Il Covid oggi è superato?

«La sensazione è che ci sia uno sciame di variante Omicron che cambia ogni due o tre mesi, che dà meno patologie importanti. Tra i vaccinati la letalità di Omicron è di uno su 1200, come l’influenza stagionale, mentre tra i non vaccinati di uno su 250. Molto meno dunque delle precedenti Wuhan, Alfa, Delta che colpivano meno ma facevano più morti. Se dovesse rimanere Omicron che è super diffusiva (ha un indice di contagiosità R0 intorno a 16), ma bassa letalità, le uniche persone da proteggere sarebbero i fragili e ultrasessantacinquenni con pluri comorbidità».
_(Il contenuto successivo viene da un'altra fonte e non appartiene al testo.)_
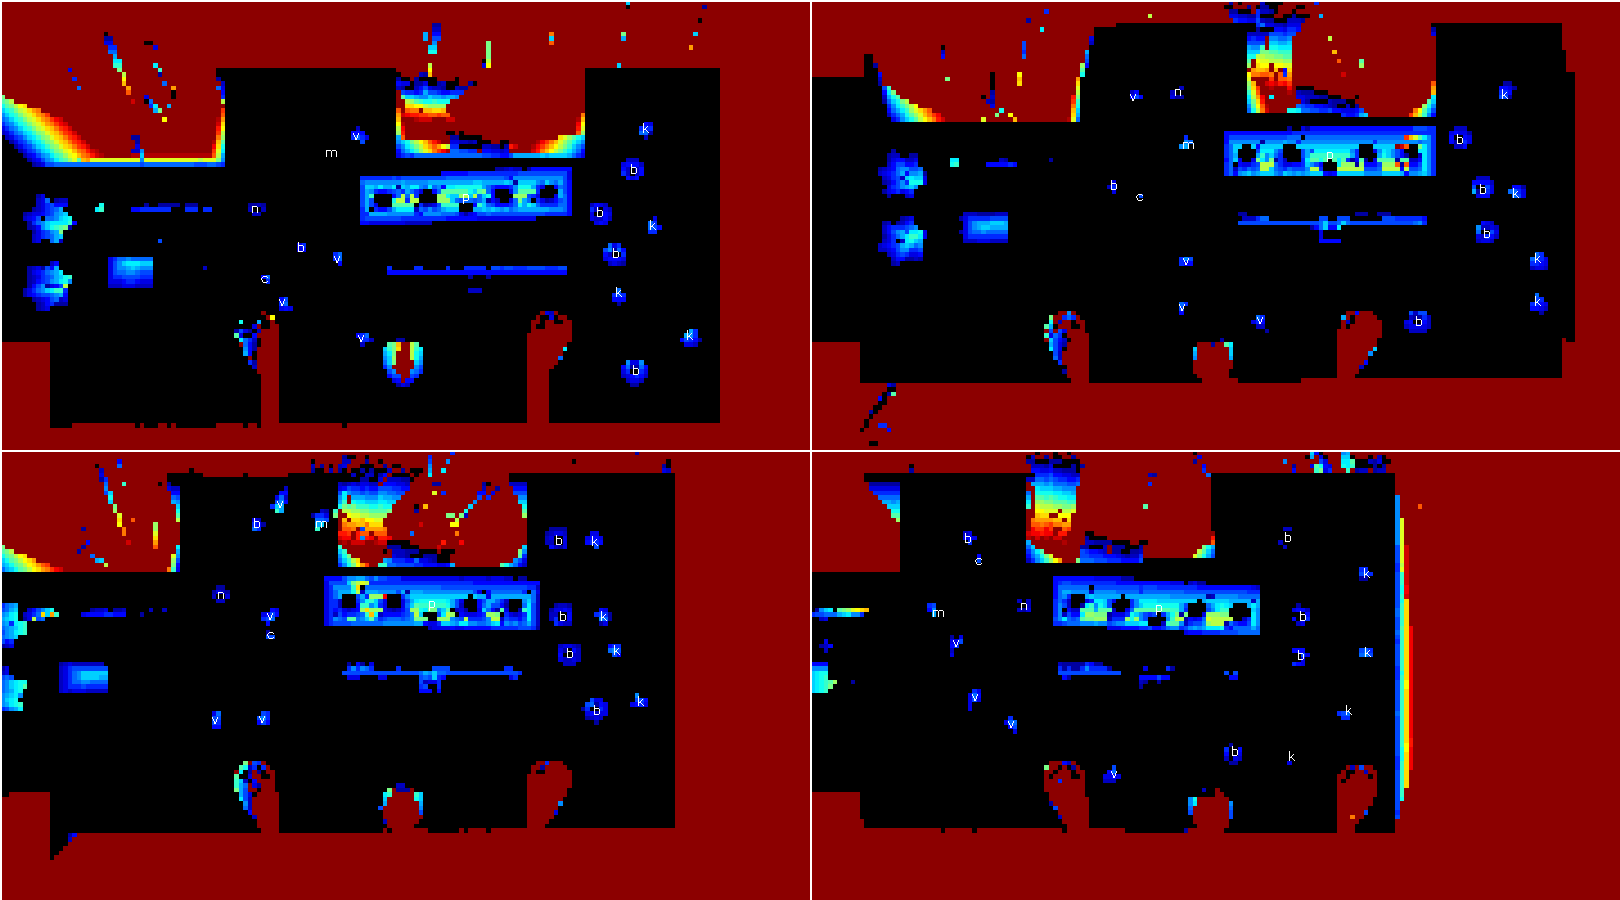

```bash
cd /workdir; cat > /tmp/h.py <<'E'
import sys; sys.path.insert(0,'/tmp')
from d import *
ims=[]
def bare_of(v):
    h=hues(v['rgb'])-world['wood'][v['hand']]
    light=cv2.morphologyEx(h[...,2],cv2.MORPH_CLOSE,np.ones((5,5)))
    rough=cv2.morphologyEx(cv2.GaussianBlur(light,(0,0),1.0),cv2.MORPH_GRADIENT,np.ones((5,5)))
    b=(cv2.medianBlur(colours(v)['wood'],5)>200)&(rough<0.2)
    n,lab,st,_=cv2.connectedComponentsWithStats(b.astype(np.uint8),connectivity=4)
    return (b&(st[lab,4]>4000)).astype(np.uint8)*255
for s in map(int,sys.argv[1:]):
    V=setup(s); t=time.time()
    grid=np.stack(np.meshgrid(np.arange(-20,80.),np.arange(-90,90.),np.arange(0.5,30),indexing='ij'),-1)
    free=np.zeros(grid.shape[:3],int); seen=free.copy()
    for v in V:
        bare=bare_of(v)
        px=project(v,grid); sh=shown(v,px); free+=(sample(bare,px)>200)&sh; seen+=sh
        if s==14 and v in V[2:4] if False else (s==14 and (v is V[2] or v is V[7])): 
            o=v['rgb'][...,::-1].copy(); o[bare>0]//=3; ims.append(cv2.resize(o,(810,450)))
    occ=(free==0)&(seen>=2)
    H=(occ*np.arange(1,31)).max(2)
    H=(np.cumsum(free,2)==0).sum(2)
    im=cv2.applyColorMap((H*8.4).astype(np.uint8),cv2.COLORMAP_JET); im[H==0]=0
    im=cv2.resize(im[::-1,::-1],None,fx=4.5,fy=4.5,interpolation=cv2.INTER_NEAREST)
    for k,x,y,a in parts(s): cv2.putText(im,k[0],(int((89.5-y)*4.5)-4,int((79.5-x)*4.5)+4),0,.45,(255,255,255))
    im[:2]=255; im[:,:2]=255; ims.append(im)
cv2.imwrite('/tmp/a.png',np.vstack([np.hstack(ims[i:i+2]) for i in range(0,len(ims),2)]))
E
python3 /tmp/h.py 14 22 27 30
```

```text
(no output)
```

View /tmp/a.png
Nel frattempo, però è stato messo a punto un centro anti-pandemico in Lombardia…

«Ho partecipato con il professor Andrea Gori (direttore dell’unità operativa delle  malattie infettive del Policlinico di Milano) ed un gruppo di infettivologi, rianimatori, virologi alla realizzazione di un documento dove è stato indicato tutto ciò che non aveva funzionato nel 2020 durante la prima ondata della pandemia, in modo scientifico, senza accusare nessuno. Ad ogni voce abbiamo scritto vicino cosa fare se dovesse accadere un’altra pandemia; quindi, abbiamo presentato il documento a Regione Lombardia».

Tra le correzioni da apportare, quali le prioritarie?

«Sicuramente l’intelligenza alert. Un sistema che sfrutta l’intelligenza artificiale per riconoscere situazioni anomale negli ospedali. Questo sarebbe stato molto utile nel 2020 se già a gennaio  quando nelle terapie intensive degli ospedali c’erano molte polmoniti bilaterali atipiche senza diagnosi fosse scattato l’allerta. Oggi se dovesse verificarsi una situazione simile ci sarebbe un sistema di intelligenza artificiale in grado di  segnalare alla Regione i casi e permetterebbe al centro anti-pandemico di attivarsi».

Infodemia: come si combatterà nel prossimo piano anti-pandemico?

«C’è una parte nell’organizzazione che prende in esame proprio le strategie comunicative. È un modo per far capire che tante cose non hanno funzionato, ma stiamo lavorando sui correttivi. Il Covid oggi ha trovato il suo equilibrio, si diffonde ancora molto e uccide poco. Le mutazioni danno un vantaggio nella diffusione che è il suo obiettivo, ma non nella letalità che è diminuita molto grazie al fatto che oggi circa l’80 percento delle persone sono vaccinate o sono state infettate».

A proposito di strategie comunicative e di futuro, oggi si parla di vaccino contro il cancro entro il 2030 è proprio così?

«In questo caso non si tratta di vaccini preventivi, ma di terapie che coniugano la tecnologia a mRna  all’immunoterapia. Quindi devono essere somministrati a pazienti già malati, non a soggetti sani per evitare la malattia. La tecnologia a mRna permetterà di creare vaccini personalizzati in grado di andare a colpire solo le cellule malate, preservando quelle sane».